Peszko mocno o Złotej Piłce dla Roberta Lewandowskiego. "To było żenujące. Jakiś wymysł"
- Złota Piłka należy się Robertowi od dwóch sezonów. To, że nie dostał jej rok temu, było żenujące. Nie dziwię się, że wiele osób żartuje sobie z tego nie zawsze poważnego plebiscytu - pisze Sławomir Peszko w swoim trzecim felietonie z cyklu “Setka z Peszkinem”. Były reprezentant Polski, znający “Lewego” jak mało kto, przyznaje, że wciąż mają dobry kontakt, zdradza, jak napastnik Bayernu podchodzi do werdyktu “France Football” i porusza temat relacji Lewandowskiego z Paulo Sousą.
Czy Robert Lewandowski odbierze za kilkanaście dni Złotą Piłkę? Nie wiem. Za to jestem pewny, że mu się ona należy właściwie od dwóch sezonów. Od dwóch lat “Lewy” bije wszelkie rekordy indywidualne i jest coraz, coraz lepszy mimo że dawno ma za sobą "trzydziestkę". To niesamowite, że wciąż robi postępy. Osiągnięcia z Bundesligi są niebywałe, te z Ligi Mistrzów też. Robert jest niedościgniony. Wydawało się, że po mocnym początku w Borussii Dortmund w Niemczech zagrozi mu Haaland, ale szybko się okazało, że to nadal konkurencja chwilowa, a na dłuższą metę Robert Norwegowi po prostu odjeżdża.
A na świecie? W tym roku, okej, niezłym kandydatem do zwycięstwa teoretycznie mógłby być Jorginho, który wygrał Ligę Mistrzów i EURO 2020. Ale przecież on nie decyduje o losach meczów tak jak Robert. To nie jest nagroda za wyniki zespołowe. Nie powinna być. To nagroda indywidualna dla najlepszego piłkarza na świecie.
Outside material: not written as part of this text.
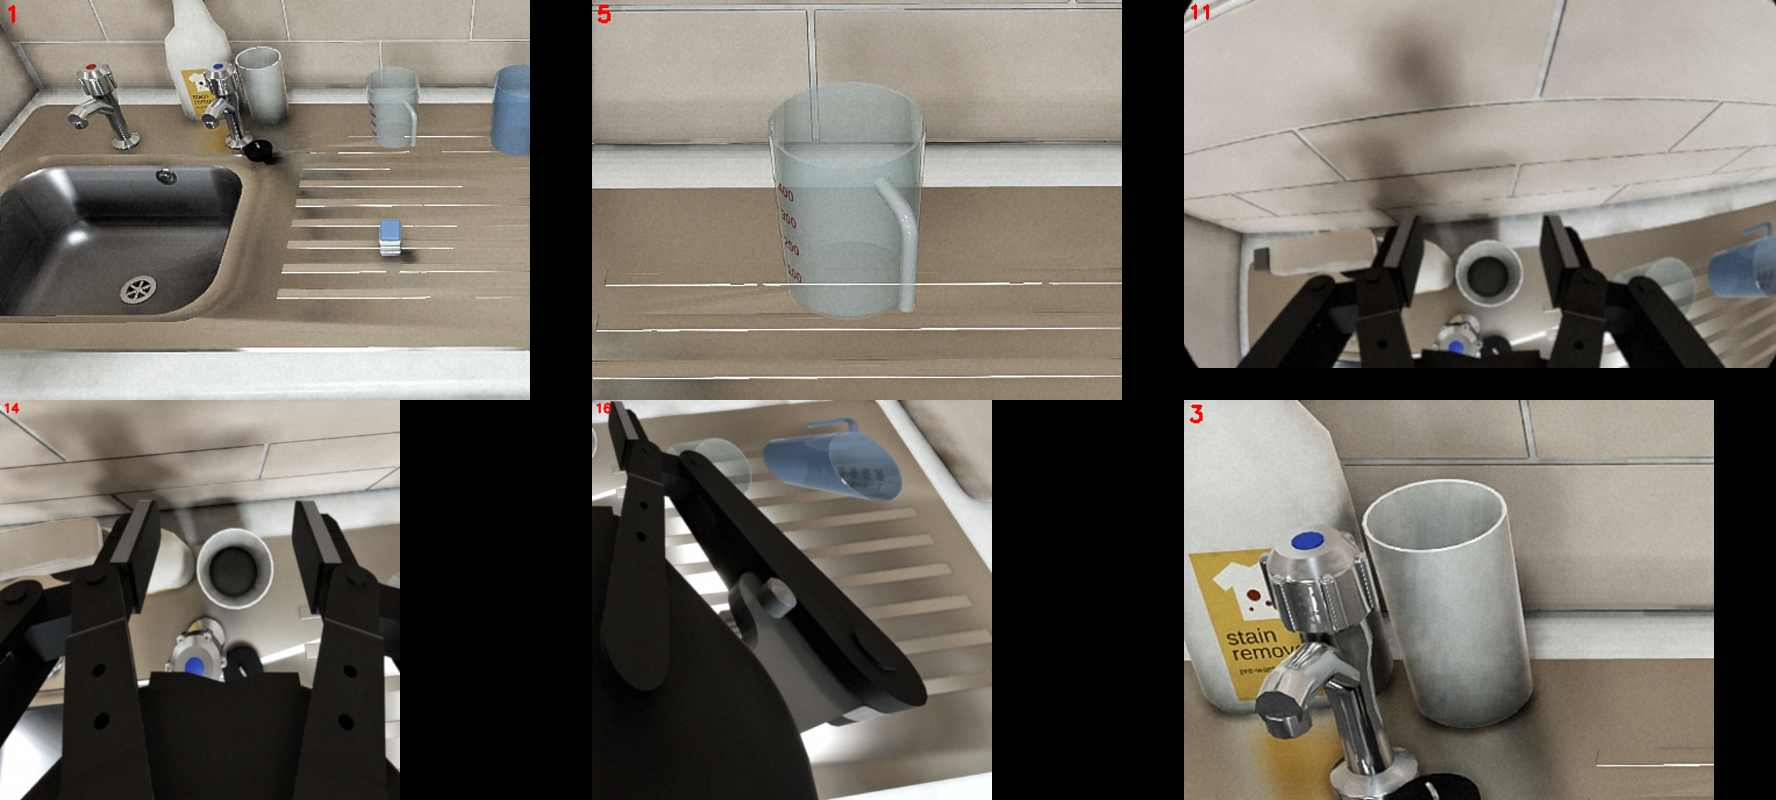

Jorginho nie powinien więc w żaden sposób zagrozić "Lewemu".
We Francji pewnie przyznaliby Złotą Piłkę Benzemie, bo strzela dużo bramek w Realu i wygrał Ligę Narodów wraz z reprezentacją. Końcówkę roku ma mocną, ale co z tego? Nie jest aż tak skuteczny jak Lewandowski.
Kibice i tak świetnie wiedzą, że Robert dawno na to wyróżnienie zasłużył. Gdyby go nie dostał, to przecież nie byłaby jego porażka. Bardziej jej otrzymanie byłoby dodatkowym, wielkim sukcesem.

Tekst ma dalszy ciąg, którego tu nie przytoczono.